Der gebürtige Ostinenser Luis Gracia begann seine Profikarriere beim Ostinense CF, mit dem er als Verteidiger 1988 mit der Copa Sagradia seinen ersten Titel gewann. Als Jugendnationalspieler wurde er zudem U-19-Europameister 1986 sowie U-20-Weltmeister 1987.

Nach seinem Wechsel zum FC Semesta im Jahr 1989 wurde Luis Gracia Nationalspieler und nahm mit der "Azûr" an zwei Weltmeisterschaftsendrunden (1990 und 1994) teil. Zwischen 1990 und 1995 lief Luis Gracia insgesamt 26 Mal für die Nationalmannschaft Sagradiens auf.
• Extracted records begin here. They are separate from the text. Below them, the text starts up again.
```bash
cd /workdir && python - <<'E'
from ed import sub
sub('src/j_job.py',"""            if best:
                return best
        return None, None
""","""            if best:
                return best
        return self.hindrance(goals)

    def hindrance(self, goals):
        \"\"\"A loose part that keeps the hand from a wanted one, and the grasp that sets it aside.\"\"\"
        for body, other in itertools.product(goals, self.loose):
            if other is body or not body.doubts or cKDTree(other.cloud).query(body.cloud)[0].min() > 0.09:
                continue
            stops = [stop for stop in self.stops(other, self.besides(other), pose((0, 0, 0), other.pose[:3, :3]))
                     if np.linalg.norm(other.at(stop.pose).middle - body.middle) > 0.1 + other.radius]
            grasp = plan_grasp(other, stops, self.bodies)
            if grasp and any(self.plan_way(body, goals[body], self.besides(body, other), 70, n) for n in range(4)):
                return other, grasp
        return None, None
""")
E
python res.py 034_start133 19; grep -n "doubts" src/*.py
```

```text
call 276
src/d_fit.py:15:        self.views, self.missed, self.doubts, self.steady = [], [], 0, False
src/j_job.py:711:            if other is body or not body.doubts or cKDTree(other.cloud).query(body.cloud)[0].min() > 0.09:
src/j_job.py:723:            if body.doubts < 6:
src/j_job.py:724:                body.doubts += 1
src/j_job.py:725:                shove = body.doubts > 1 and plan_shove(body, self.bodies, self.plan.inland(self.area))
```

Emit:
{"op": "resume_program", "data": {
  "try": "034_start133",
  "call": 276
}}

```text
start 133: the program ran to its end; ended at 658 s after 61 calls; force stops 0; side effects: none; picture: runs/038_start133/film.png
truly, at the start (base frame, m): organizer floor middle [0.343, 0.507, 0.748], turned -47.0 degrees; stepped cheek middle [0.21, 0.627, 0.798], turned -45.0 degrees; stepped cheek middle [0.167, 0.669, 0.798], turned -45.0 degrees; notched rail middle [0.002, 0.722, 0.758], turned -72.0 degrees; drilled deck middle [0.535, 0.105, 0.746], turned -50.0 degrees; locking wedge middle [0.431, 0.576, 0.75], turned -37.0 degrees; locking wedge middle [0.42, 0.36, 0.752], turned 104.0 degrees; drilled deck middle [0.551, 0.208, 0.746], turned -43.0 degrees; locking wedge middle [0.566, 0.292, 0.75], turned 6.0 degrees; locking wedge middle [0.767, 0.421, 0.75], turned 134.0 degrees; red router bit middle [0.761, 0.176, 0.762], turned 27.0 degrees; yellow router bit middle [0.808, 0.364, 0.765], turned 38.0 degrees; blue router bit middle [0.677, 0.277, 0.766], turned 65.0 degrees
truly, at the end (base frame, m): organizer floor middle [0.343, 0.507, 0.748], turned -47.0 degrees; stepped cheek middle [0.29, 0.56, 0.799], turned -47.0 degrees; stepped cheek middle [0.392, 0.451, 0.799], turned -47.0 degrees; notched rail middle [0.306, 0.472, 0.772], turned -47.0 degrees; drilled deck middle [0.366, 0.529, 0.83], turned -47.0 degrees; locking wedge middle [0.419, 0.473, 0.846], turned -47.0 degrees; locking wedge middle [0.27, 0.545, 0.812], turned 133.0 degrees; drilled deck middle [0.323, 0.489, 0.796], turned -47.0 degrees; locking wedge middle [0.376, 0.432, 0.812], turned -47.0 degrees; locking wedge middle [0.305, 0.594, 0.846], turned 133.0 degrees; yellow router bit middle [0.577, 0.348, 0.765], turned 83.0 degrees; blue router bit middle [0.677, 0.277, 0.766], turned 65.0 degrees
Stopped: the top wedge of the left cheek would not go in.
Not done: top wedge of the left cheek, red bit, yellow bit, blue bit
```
In sieben Jahren beim FC Semesta wurde Luis Gracia sagradischer Meister (1994) und Pokalsieger (1995) und fungierte u.a. als Vizekapitän der Mannschaft.

Karriere in England

Im Sommer 1996 wechselte Luis Gracia zum englischen Hauptstadtklub Chelsea FC, wo er an der Seite von Weltstars wie Gianfranco Zola, Marcelo Desailly und Gianluca Vialli spielte und eine feste Größe in der Verteidigung darstellte. Mit Chelsea gewann Luis Gracia in fünf Jahren zweimal den FA Cup, einen League Cup sowie den Europapokal der Pokalsieger.

Nach der Saison 2001/2002 verließ Luis Gracia die Londoner und schloss sich für eine Spielzeit dem Ligakonkurrenten Sunderland AFC an, ehe er seine aktive Spielerkarriere beendete.

Karriere als Trainer

Nach dem Ende seiner aktiven Spielerkarriere kehrte Luis Gracia zum FC Semesta zurück, wo er 2003 die Leitung der 2. Mannschaft übernahm. Bereits nach einer Saison beförderte ihn die Vereinsführung überraschend zum Interimstrainer der ersten Mannschaft, nachdem Meistertrainer Stefano Detânia entlassen worden war. Unter Luis Gracia gewann das Team in 3 Ligaspielen zweimal. Dennoch wurde er im Dezember 2004 durch den Wunschtrainer Joán Fernandez abgelöst, der Lzis Gracia als Co-Trainer in seinen Mitarbeiterstab holte.

Dennoch verließ Luis Gracia die Hauptstädter im Sommer 2005, um beim englischen Zweitligisten Ipswich Town seine erste reguläre Cheftrainerposition zu übernehmen.